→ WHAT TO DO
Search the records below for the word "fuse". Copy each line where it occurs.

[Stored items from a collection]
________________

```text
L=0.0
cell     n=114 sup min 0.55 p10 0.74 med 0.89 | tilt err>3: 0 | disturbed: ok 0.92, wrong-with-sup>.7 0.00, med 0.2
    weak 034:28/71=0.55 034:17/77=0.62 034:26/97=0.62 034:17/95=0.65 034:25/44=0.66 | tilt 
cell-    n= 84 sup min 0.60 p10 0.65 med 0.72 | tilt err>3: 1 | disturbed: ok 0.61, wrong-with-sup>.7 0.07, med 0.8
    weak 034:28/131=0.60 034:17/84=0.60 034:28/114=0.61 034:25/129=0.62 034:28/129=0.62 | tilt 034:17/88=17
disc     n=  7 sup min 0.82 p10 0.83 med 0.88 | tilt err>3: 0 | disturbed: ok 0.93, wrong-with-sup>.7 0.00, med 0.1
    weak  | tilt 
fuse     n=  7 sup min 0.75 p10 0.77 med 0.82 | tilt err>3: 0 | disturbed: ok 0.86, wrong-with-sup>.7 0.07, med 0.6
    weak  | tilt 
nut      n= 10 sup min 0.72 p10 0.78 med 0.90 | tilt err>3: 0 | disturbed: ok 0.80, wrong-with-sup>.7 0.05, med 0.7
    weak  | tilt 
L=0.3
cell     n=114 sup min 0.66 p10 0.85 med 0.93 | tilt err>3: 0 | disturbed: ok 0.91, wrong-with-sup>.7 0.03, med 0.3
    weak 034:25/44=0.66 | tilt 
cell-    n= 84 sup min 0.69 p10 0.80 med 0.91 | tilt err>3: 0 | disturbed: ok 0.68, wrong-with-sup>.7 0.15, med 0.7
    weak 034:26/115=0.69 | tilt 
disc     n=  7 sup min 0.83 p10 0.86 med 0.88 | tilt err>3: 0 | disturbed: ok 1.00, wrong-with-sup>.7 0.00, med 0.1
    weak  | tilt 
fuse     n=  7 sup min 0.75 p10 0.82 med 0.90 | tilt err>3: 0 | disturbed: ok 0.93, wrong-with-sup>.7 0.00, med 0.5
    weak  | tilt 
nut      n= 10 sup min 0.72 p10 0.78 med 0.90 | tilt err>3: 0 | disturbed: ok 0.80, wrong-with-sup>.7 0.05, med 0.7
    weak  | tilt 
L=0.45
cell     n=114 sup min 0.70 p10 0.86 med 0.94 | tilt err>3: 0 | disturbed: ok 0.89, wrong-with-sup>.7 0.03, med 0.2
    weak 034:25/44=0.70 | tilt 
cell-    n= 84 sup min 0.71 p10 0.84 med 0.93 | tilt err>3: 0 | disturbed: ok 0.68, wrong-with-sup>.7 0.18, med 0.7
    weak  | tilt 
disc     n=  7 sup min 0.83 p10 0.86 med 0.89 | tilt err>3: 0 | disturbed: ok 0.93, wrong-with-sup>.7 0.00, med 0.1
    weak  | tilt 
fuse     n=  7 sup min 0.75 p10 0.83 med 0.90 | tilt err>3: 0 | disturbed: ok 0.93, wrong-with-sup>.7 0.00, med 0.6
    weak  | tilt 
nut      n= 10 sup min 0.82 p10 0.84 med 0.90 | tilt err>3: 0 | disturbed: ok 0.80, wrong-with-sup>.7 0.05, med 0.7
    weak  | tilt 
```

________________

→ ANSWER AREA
fuse     n=  7 sup min 0.75 p10 0.77 med 0.82 | tilt err>3: 0 | disturbed: ok 0.86, wrong-with-sup>.7 0.07, med 0.6
fuse     n=  7 sup min 0.75 p10 0.82 med 0.90 | tilt err>3: 0 | disturbed: ok 0.93, wrong-with-sup>.7 0.00, med 0.5
fuse     n=  7 sup min 0.75 p10 0.83 med 0.90 | tilt err>3: 0 | disturbed: ok 0.93, wrong-with-sup>.7 0.00, med 0.6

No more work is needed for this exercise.